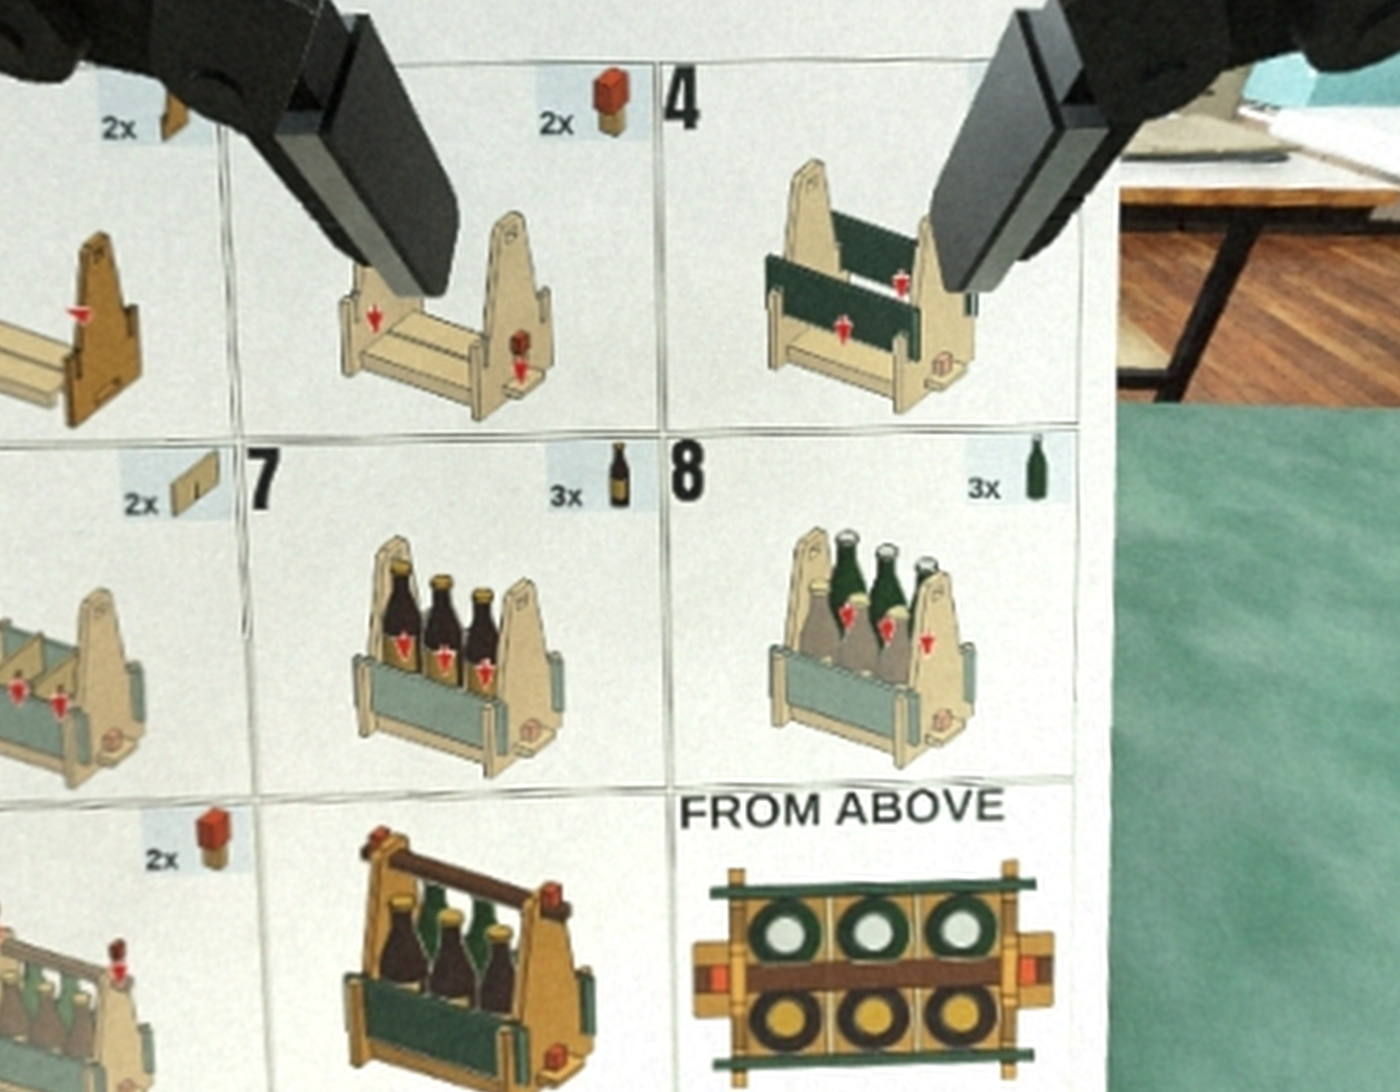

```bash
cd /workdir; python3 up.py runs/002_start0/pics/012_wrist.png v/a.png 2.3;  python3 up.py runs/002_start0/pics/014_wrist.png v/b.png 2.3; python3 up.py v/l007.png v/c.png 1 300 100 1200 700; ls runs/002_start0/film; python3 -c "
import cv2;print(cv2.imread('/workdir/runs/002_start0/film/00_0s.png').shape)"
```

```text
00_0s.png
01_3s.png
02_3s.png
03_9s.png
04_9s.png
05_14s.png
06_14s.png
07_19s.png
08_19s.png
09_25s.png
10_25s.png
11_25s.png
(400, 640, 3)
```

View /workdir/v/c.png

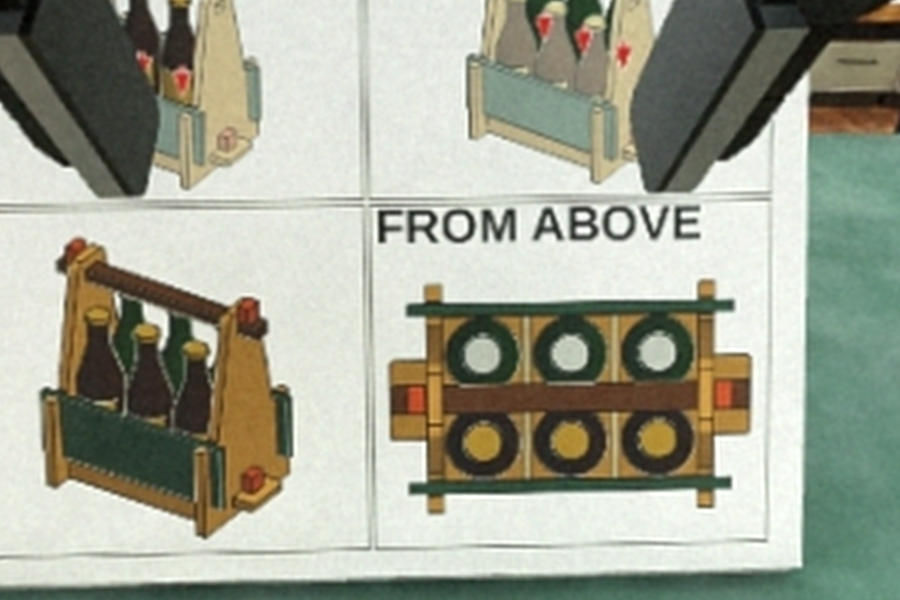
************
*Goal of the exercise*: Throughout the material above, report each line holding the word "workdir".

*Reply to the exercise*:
cd /workdir; python3 up.py runs/002_start0/pics/012_wrist.png v/a.png 2.3;  python3 up.py runs/002_start0/pics/014_wrist.png v/b.png 2.3; python3 up.py v/l007.png v/c.png 1 300 100 1200 700; ls runs/002_start0/film; python3 -c "
import cv2;print(cv2.imread('/workdir/runs/002_start0/film/00_0s.png').shape)"
View /workdir/v/c.png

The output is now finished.